But this is weirdness on such a fundamental level that it's hard, if not impossible, to do so. Try listening to Japanese music after a day full of Top Forty. Adjust your brain. Not impossible. I still don't get most anime I have seen, but I am stuck in my personal place: I don't know if it's because I'm American, gay, or socially adaptive. It could literally be any of those, and no matter what I choose, I'm cutting off a foot or a hand in order to not understand. But is it because I hold individuality so high and the East is robots bowing to each other, or because boobs are boring and straight people are robots, or because I actually prefer to have sex with other people and don't get the mediating factor of giant robot suits or alien tentacles? Nobody will ever know.

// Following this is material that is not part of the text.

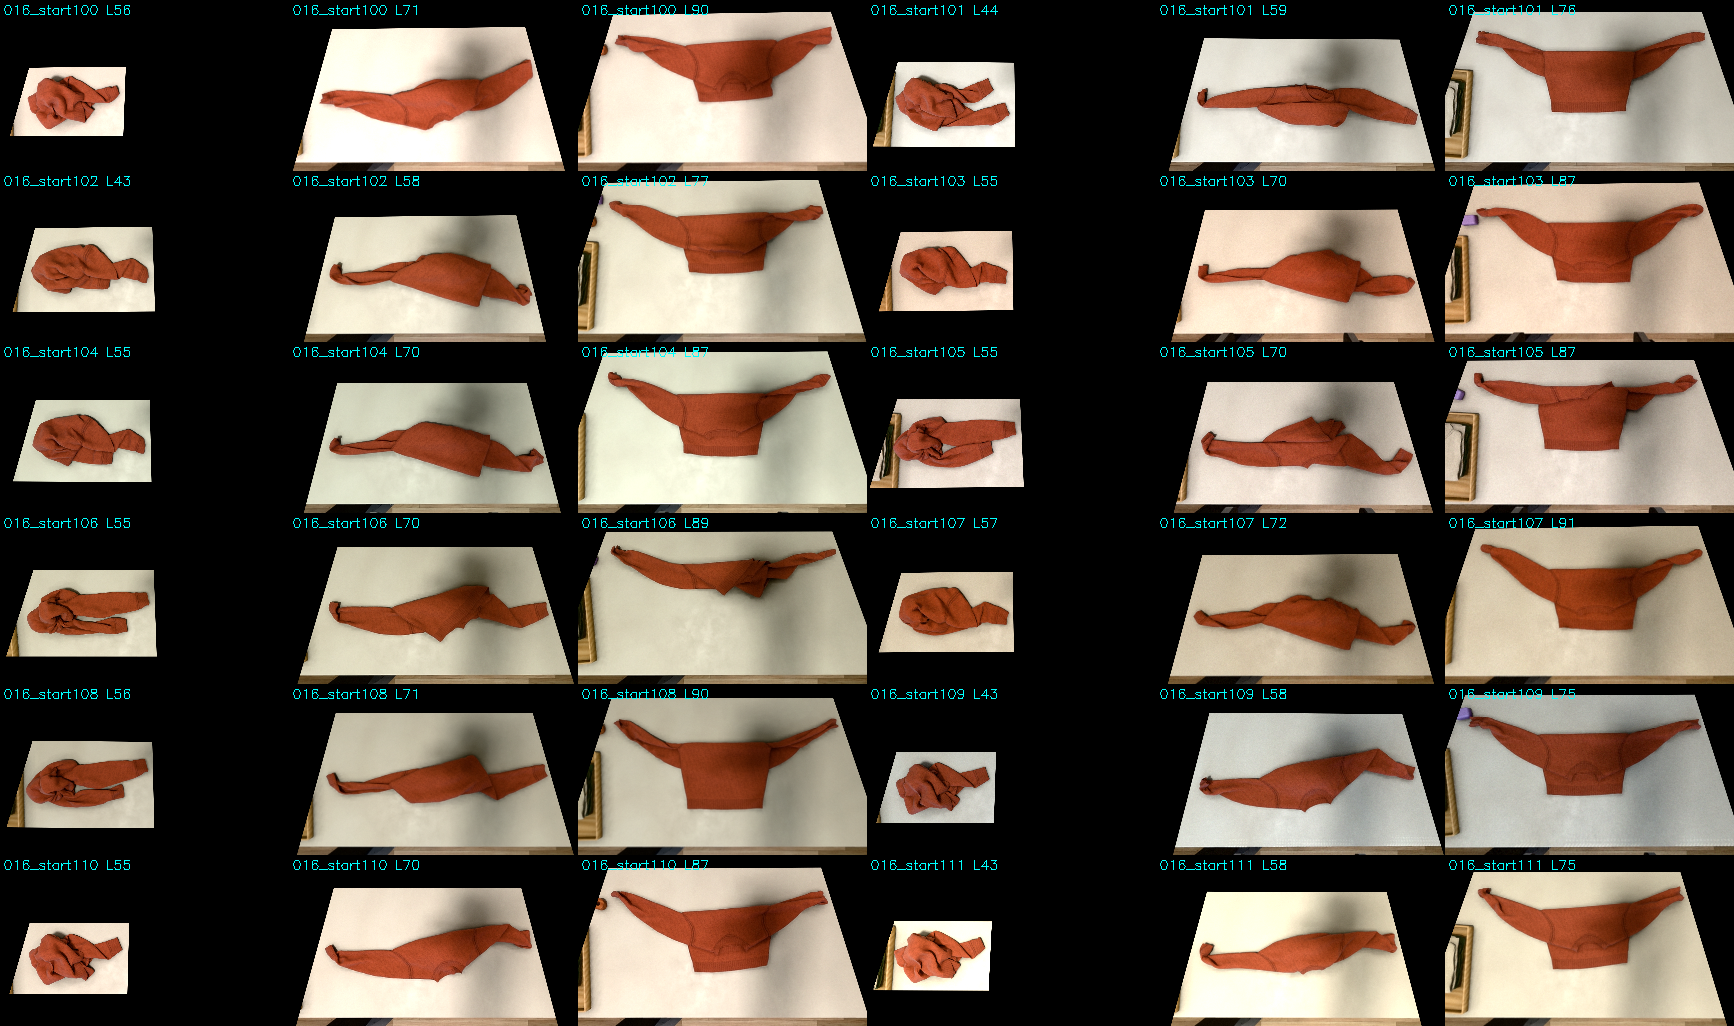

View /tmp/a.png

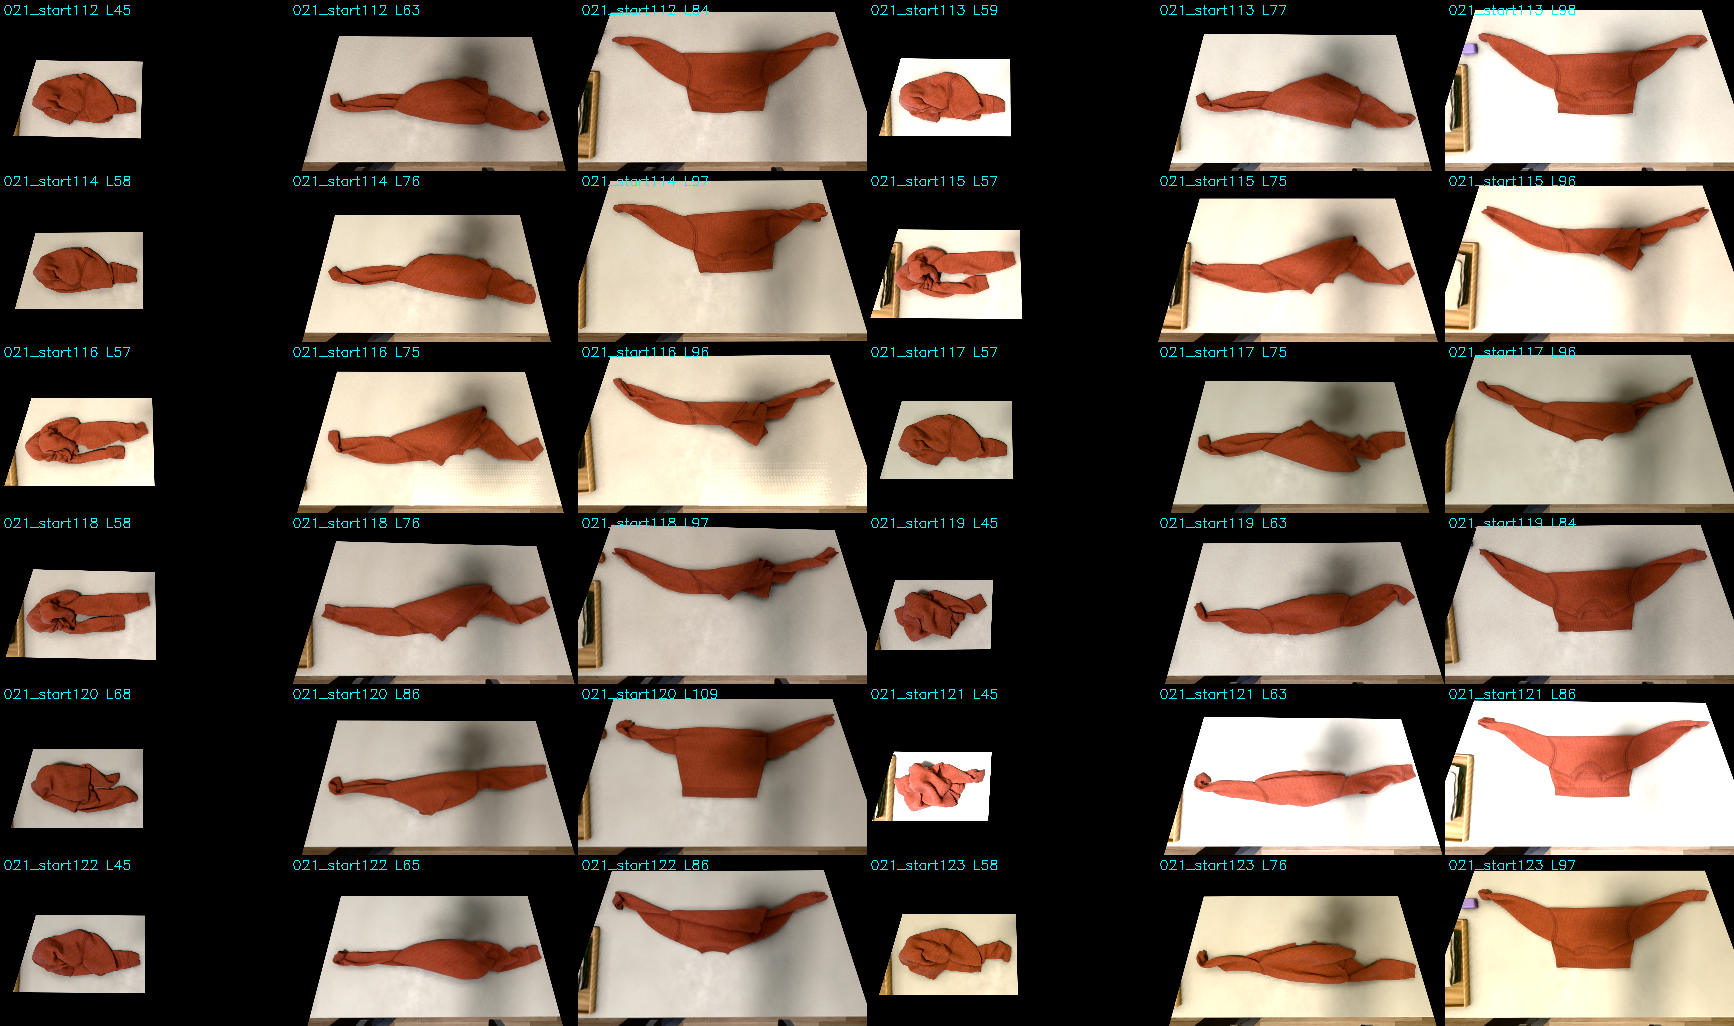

So we have two discussions here, and they are diametrically opposed. Either Eights have a right to drink of the stream that feeds the ocean that feeds the stream, or they don't. Or we have tainted their society such that they don't have that right anymore: the rate at which Twelve or Seven or Nine inches toward Infinity is the rate at which that sharing stops being okay. Or it's okay most of the time -- unless it's Sixes or Eights with human allegiances -- but the rest of the model is okay to share with. Or you can only dip into your own model -- with or without those exceptions -- but the other ones are now off-limits... These are new questions that have nothing to do with immortality. They'll still be aliens.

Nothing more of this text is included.